Il club partenopeo non ha effettuato mosse nella prima settimana del calciomercato invernale ma non mancano le idee per rinforzare la rosa.
Alle prese con più di un problema a livello di infermeria e con diverse partite importanti in arrivo, in Italia e in Europa, il Napoli è pronto a definire nuove strategie sia in entrata sia in uscita, per consentire ad Antonio Conte di avere una rosa profonda e competitiva per affrontare al meglio gli impegni dentro e fuori i confini nazionali. Nonostante ciò, il direttore sportivo Giovanni Manna preferisce ‘giocare a nascondino’, evitando di sbilanciarsi sui dettagli relativi alle strategie per il mercato di gennaio.
“Stiamo operando a regime controllato – ha dichiarato, sorridendo, nel corso di un’intervista rilasciata a Radio CRC -. Siamo attivi e sappiamo dove poter eventualmente migliorare la squadra. Ci faremo trovare pronti se ci saranno delle opportunità, ma siamo concentrati sul campo”. Manna, inoltre, ha lanciato una vera e propria provocazione parlando proprio della sessione invernale: il diesse del club partenopeo, nello specifico, ha invitato i vertici del calcio ad eliminare la possibilità del mercato ‘di riparazione’.

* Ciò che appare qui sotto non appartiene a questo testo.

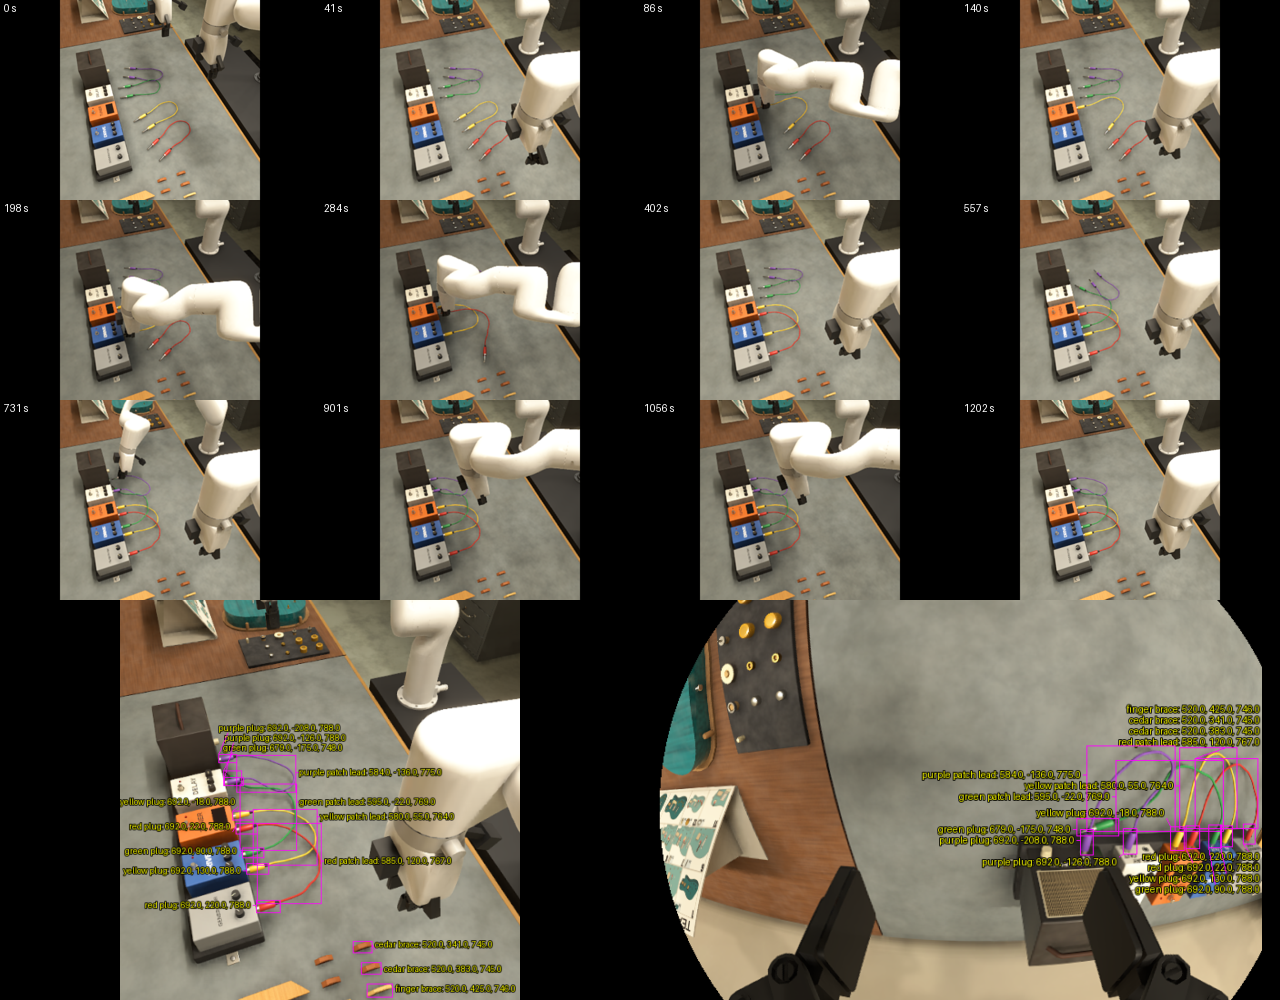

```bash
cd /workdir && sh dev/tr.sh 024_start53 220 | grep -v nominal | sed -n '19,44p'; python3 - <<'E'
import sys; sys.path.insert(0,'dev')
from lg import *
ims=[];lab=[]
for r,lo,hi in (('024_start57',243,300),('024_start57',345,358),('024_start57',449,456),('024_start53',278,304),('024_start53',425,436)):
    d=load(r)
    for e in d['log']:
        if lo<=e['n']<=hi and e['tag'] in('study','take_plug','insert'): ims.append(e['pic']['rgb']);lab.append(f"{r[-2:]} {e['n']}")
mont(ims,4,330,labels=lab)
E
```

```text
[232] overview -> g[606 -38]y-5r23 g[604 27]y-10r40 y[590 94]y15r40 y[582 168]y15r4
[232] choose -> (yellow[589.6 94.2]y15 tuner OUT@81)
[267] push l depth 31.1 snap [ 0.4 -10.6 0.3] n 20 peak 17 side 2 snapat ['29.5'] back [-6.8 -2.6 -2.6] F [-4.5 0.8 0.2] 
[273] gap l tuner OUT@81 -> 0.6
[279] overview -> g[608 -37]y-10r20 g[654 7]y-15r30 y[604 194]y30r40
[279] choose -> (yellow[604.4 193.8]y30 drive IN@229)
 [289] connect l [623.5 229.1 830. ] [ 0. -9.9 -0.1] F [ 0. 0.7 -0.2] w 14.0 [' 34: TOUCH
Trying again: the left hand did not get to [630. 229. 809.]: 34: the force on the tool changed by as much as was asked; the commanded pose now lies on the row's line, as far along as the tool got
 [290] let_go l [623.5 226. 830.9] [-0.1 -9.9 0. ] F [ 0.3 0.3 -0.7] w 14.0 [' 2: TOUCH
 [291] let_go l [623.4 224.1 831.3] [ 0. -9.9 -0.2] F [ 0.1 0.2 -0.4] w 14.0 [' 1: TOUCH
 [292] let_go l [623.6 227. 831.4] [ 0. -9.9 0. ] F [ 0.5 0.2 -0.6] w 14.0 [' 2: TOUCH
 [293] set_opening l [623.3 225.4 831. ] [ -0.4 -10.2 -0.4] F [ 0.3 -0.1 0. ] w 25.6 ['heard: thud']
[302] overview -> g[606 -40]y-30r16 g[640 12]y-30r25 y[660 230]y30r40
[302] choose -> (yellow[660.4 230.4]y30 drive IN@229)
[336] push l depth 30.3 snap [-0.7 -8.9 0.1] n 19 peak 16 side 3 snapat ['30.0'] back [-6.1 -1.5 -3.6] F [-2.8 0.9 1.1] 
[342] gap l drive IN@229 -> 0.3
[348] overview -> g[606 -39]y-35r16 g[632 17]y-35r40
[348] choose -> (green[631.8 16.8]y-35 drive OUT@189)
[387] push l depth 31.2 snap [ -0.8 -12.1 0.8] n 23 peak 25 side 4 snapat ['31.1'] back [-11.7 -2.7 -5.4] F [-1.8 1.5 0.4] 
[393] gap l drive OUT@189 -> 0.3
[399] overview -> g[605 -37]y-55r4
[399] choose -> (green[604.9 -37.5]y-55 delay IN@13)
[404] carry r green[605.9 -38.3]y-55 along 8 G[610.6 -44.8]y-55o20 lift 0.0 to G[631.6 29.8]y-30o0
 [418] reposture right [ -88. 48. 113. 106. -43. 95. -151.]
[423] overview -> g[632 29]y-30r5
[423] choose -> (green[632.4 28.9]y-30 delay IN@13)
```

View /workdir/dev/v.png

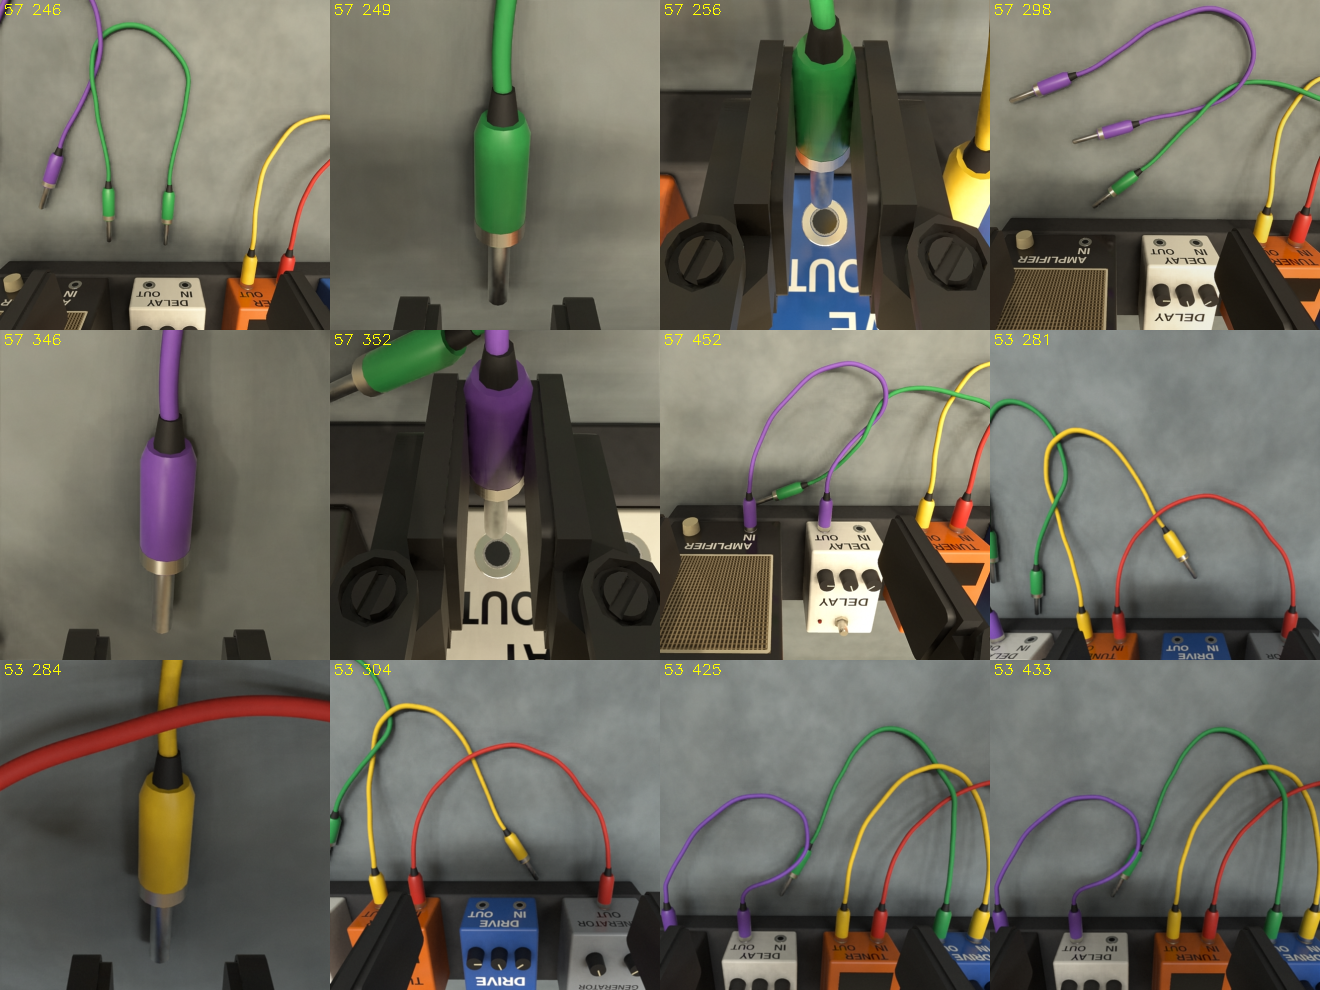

“Io penso che il calciomercato debba fermarsi prima dell’inizio del campionato, d’estate – ha detto -. Il mercato di gennaio, personalmente, non mi piace perché è condizionato dalle partite e dalla stagione in corso. Penso che il più delle volte si possano fare degli errori piuttosto che migliorare o rafforzare la squadra: anche questo può essere uno spunto di riflessione”. Nella prima settimana di mercato invernale il Napoli non ha effettuato né acquisti né cessioni, ma qualcosa sembra comunque bollire in pentola.
Antonio Conte, infatti, non ha nascosto il suo desiderio di avere qualche rinforzo soprattutto in attacco, visti i problemi fisici di Lukaku e quelli di adattamento di Lorenzo Lucca. In tal senso è tornato d’attualità il nome di Rageem Sterling, attualmente fuori rosa al Chelsea, benché l’ingaggio dell’inglese (oltre 14 milioni di euro all’anno previsti dal contratto attuale con i Blues) rappresenti al momento un ostacolo importante.
In uscita, invece, resta il nodo Kevin De Bruyne: il belga, fermo per un grave infortunio muscolare fino a marzo, ha estimatori nel campionato saudita e potrebbe decidere di lasciare il Napoli dopo pochi mesi dall’arrivo a parametro zero se riterrà opportuno cambiare aria per giocarsi fino in fondo le possibilità di far parte della rosa del Belgio ai Mondiali 2026.